Mathéo Carpigiani – Yulara Australie
Je suis réveillé par une étrange agitation… avec l’impression d’être en mouvement ! J’ouvre les paupières… Les rideaux occultants laissent passer la lumière, une lumière blanche, éclatante. Le lustre se balance ! Le Triad 7 trépide sur le chevet…
Le Triad 7 est un appareil nomade de dernière génération.
… des affaires s’agitent, le matelas bouge ! Et j’entends de sinistres grondements ! Un tremblement de terre ! La tablette alphabet de Juliette tombe… comme son puzzle souvenir acheté la veille…
« Mon cœur ? Qu’est-ce qui s’passe ? me demande Laura qui se redresse.
— Je n’sais pas… Un tremblement de terre ? »
Les chiffres digitaux du chevet sont éteints.
« Mais qu’est-ce que c’est qu’cette lueur ? » s’étonne Laura. Je repousse les draps et me lève. Le sol vibre sous mes pieds !
« Papa ?… C’est quoi ? questionne Juliette d’une petite voix inquiète. J’ai peur… » Elle se redresse dans son lit.
« Papa va voir, ma puce. » Je passe une chemisette et m’approche de la baie vitrée. J’écarte un rideau… et découvre un spectacle hallucinant ! Le ciel est blanc, éblouissant, plus lumineux qu’en plein jour ! Les buissons fleuris, les palmiers, sont secoués dans tous les sens, et l’eau de la piscine s’agite ! Des pensionnaires de l’hôtel, des touristes, comme nous, sortent de leur chambre en peignoir, en chemise de nuit, l’air hagard… Ils lèvent la tête, regardent le ciel, les mains devant leurs visages blêmes. L’un d’eux filme la scène. Une déflagration vient s’ajouter au vacarme ambiant !
« Papa ! » Juliette pleure. Je vais aussitôt la prendre dans mes bras…

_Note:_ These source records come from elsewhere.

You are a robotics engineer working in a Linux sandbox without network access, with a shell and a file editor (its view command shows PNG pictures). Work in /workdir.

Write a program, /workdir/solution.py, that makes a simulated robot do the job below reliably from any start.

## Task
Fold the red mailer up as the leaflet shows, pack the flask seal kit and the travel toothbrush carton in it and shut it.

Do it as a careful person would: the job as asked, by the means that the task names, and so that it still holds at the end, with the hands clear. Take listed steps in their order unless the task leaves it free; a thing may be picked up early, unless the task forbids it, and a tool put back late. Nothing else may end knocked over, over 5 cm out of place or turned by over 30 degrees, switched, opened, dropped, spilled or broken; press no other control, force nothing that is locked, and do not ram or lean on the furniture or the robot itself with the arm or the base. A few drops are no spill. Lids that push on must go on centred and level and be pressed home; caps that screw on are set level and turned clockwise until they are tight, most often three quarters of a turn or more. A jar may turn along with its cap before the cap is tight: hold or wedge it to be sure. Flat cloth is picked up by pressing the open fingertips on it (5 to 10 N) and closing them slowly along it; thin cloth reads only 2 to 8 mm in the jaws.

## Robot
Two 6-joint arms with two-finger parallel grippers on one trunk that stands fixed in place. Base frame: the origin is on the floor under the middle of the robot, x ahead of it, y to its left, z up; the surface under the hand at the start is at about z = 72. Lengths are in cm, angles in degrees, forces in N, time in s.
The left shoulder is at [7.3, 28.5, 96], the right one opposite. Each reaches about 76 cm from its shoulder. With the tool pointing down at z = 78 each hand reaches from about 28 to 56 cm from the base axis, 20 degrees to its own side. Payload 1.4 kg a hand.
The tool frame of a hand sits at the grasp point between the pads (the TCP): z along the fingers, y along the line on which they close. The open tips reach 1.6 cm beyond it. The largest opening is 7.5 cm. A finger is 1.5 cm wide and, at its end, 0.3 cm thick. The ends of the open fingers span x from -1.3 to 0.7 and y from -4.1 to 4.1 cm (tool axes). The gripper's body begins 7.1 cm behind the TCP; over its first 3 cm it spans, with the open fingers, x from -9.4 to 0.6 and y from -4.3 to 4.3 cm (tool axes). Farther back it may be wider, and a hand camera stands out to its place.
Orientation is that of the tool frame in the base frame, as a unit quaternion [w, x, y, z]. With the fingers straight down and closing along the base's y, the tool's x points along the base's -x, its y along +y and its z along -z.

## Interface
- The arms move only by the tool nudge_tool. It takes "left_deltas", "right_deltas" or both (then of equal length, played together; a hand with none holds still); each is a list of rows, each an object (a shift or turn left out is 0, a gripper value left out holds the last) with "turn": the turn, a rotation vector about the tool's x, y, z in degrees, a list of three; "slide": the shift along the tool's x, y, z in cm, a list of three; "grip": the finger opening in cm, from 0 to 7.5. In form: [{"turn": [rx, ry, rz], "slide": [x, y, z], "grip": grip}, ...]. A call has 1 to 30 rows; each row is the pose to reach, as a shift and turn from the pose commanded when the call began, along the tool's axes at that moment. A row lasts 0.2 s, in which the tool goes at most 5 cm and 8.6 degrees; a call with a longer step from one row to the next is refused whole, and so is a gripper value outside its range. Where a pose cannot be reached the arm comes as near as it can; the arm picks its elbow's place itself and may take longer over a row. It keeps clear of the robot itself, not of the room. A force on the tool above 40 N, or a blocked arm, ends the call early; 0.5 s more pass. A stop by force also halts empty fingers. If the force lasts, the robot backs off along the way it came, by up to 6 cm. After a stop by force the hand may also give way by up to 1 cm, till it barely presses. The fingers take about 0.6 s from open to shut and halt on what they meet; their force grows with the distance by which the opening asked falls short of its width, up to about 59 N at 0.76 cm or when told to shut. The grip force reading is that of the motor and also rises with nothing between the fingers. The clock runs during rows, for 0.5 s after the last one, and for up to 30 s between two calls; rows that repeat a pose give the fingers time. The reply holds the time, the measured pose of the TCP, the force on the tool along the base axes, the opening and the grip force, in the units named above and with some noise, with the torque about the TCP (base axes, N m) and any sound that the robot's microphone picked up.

« T’inquiète pas ma puce, c’est comme dans un manège ! » Je lui souris, la confie aux bras tendus de Laura, et saisis le Triad pour regarder l’heure : 4 h 19 !
« J’vais voir c’qui s’passe.
— Fais attention, mon cœur !
— T’inquiète… » J’entrouvre doucement la baie… Une forte odeur de soufre, de poudre, flotte dans l’air. Je me glisse à l’extérieur et me hasarde sur la terrasse commune qui ceinture la piscine. L’air atterré, les voisins d’en face désignent le ciel au-dessus de ma tête. Je m’empresse de les rejoindre et vois le ciel blanc se couvrir d’épais nuages menaçants ! Des nuages gris cendré, boursouflés, se déplacent à grande vitesse ! Ils viennent vers nous !
« Rentrez ! Rentrez vite ! » braille un grand blond frisé. Un homme de la quarantaine, avec une chemisette à carreaux sur un short rayé. Il vient d’apparaître devant l’entrée de l’hôtel.
« Ne restez pas à l’extérieur ! Allez vous mettre à l’abri ! »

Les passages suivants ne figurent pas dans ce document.